The principal systematic features of earthworms are that they are bilaterally

symmetrical, externally segmented with a corresponding internal segmentation. The

body wall consists of an outer cuticle, the epidermis, a layer of nervous tissue, circular

and longitudinal muscle layers and finally the peritoneum, which separates the body

wall from the coelom. The epithelial lining of the intestine is composed mainly of

glandular cells, and non glandular ciliated cells. Earthworms have a closed vascular

system consists of three principal blood vessels: one dorsal and two ventral. The

intestinal layer, dorsal and ventral blood vessel and metanephridia were denatured in

the ethanol treated worm and in the compound treated worm only the inner intestinal

layer was damaged. Comparing these results it was confirmed that the toxic effect was

due to the effect of ethanol as the parts of the ethanol treated worm was denatured.

The method of gaseous exchange depends upon a network of small blood

vessels buried in the body wall of terrestrial earthworms, so that oxygen dissolved in

the surface moisture film could be permeated through the cuticle and the epidermis to

the thin walls of these vessels, where it is taken up by the haemoglobin in the blood

and passed around the body. The nephiridia are the main organs of nitrogenous

excretion in earthworms, are paired in each segment except the first three and the last.
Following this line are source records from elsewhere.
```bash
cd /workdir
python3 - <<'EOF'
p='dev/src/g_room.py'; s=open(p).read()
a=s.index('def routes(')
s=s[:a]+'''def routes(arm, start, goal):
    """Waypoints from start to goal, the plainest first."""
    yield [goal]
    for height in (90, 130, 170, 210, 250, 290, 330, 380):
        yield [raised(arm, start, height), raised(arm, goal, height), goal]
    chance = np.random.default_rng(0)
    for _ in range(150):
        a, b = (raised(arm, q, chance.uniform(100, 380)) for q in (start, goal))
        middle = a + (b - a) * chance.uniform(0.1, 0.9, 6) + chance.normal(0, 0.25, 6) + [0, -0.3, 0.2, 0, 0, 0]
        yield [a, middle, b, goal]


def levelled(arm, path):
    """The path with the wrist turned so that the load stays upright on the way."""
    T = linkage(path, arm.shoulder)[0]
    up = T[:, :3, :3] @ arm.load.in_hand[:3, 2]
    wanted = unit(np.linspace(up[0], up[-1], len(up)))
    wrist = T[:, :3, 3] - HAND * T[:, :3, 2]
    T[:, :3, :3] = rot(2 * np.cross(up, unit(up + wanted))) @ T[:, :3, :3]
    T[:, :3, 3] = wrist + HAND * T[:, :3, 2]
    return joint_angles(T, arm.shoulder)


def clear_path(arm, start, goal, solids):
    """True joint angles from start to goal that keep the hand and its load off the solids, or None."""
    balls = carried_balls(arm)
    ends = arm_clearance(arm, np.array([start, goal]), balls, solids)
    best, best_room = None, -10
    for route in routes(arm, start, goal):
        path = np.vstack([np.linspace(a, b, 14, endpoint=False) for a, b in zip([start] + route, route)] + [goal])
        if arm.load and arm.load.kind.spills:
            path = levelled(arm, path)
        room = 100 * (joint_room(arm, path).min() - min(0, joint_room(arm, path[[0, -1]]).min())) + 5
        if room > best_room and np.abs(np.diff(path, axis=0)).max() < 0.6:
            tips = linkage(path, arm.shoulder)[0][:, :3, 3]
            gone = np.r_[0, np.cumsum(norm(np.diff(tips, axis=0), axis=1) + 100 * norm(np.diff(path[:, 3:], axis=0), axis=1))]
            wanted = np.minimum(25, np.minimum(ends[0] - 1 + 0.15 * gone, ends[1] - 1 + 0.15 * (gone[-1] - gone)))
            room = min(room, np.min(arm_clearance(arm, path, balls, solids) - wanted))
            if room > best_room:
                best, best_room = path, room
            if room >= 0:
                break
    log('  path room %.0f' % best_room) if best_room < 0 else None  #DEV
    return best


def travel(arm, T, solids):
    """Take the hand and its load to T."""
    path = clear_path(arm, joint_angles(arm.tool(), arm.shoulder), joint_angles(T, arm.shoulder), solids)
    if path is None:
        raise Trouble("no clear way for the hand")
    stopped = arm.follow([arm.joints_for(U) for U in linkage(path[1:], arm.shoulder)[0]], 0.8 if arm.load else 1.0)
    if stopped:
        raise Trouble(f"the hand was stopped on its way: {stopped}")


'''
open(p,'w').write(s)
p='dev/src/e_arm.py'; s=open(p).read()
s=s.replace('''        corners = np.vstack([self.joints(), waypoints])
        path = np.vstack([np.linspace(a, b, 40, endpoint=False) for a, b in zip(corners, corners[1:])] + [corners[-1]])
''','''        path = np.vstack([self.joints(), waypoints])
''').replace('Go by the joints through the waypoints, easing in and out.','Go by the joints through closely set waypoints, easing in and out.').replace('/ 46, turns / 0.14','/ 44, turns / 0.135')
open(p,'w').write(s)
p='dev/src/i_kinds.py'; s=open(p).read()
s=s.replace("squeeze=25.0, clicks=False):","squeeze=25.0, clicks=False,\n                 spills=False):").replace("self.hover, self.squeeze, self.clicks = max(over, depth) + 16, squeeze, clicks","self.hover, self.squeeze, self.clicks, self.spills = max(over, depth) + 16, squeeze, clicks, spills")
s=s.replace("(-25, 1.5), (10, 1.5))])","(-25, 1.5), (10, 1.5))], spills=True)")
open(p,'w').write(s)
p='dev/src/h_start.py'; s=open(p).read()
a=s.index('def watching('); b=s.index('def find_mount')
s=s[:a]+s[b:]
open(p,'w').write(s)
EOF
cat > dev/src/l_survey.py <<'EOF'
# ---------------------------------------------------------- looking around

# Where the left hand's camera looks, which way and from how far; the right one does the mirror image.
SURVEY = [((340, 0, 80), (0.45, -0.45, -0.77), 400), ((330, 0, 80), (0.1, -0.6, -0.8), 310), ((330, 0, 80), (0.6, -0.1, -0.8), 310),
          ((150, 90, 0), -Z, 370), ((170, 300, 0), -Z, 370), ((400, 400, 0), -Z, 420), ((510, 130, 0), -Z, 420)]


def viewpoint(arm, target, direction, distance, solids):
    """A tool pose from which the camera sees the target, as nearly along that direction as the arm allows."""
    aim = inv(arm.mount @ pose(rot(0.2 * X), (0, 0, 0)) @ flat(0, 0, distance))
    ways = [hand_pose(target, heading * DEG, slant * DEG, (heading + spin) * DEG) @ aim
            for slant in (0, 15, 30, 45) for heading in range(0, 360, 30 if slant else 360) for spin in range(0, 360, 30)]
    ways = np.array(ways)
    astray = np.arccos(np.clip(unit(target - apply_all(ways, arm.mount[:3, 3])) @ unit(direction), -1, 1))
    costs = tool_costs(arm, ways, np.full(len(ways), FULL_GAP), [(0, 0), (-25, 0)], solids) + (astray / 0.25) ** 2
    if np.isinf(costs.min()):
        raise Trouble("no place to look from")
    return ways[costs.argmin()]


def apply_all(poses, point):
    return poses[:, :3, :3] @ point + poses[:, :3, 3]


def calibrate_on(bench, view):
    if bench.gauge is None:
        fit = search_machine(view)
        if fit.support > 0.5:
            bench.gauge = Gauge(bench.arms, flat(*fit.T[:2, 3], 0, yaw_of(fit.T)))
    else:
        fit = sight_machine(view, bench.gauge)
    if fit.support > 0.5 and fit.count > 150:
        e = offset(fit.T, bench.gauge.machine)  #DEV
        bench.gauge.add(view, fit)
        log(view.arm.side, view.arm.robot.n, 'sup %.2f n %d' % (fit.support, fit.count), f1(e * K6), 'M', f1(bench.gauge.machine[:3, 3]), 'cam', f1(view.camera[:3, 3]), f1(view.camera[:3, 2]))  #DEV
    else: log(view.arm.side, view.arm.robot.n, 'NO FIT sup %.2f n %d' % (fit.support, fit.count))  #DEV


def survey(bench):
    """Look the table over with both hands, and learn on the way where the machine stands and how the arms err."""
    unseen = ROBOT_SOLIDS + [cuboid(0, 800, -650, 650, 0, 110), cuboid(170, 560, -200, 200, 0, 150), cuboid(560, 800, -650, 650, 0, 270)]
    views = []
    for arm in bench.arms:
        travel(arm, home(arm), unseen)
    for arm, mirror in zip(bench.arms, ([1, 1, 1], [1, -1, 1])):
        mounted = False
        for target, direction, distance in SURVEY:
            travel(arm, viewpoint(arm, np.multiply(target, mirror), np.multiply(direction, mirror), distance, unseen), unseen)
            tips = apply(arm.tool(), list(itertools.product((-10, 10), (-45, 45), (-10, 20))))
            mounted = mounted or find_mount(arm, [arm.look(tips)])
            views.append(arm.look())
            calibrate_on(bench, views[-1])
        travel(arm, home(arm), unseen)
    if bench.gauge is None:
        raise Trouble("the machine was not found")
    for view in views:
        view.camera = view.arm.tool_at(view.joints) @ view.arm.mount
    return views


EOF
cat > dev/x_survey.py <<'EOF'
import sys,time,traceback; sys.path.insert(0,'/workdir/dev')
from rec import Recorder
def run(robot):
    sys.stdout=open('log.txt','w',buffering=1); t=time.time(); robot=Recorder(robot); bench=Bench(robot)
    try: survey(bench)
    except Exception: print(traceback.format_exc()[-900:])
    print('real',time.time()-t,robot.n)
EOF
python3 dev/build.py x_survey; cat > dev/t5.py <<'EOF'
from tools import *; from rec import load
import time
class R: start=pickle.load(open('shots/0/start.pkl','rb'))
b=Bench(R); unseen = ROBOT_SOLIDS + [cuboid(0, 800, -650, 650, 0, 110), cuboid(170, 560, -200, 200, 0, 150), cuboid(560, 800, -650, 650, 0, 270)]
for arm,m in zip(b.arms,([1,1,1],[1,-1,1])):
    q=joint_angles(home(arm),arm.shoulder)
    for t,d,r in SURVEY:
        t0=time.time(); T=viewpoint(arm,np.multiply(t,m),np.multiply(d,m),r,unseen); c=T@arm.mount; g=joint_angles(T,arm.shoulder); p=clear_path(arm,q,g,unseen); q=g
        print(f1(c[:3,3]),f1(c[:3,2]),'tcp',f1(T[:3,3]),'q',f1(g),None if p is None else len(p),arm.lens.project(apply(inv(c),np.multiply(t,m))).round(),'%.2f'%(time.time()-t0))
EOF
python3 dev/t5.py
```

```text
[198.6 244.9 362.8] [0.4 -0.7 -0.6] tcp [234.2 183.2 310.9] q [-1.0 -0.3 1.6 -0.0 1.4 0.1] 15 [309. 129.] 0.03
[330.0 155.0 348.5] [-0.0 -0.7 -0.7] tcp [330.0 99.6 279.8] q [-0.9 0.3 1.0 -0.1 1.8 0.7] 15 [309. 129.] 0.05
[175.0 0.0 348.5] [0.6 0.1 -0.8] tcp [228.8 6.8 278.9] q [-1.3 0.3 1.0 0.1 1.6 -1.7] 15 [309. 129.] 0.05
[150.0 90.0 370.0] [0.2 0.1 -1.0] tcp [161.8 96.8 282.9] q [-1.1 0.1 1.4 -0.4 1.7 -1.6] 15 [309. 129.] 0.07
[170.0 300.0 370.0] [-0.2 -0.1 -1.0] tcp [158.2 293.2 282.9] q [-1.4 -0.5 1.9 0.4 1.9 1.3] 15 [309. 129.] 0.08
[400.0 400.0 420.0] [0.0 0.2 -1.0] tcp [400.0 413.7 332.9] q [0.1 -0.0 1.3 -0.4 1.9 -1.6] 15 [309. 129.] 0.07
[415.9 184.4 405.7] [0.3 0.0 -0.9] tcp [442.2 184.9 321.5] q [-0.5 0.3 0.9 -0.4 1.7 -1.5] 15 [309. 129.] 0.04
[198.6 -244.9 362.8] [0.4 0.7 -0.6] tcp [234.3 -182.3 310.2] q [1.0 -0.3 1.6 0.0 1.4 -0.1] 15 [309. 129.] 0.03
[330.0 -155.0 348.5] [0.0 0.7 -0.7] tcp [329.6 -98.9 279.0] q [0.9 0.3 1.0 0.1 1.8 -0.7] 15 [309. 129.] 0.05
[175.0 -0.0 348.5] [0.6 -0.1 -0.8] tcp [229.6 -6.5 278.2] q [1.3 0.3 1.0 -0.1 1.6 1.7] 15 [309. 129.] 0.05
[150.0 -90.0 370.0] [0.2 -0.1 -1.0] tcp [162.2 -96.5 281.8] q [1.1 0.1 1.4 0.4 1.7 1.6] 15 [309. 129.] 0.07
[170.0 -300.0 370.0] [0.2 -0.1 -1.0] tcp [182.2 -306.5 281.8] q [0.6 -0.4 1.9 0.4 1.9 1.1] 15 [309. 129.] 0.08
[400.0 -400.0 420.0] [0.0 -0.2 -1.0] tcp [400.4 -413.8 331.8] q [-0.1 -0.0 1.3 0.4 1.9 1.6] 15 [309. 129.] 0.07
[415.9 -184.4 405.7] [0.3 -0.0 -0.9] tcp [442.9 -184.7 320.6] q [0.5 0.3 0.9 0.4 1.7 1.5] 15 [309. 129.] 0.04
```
In the 25 to 30 segments, the typhlosole was damaged. Typhlosoles are the intestinal

cells which are present in the inner lining of the intestine were denatured in ethanol

and compound treated worm. The worm was observed for a month and found it was

normal and healthy. The removed tail portion was also regenerated normally. From

this data it was confirmed that the compounds andrographolide and

neoandrographolide could be exerted only mild toxic effect.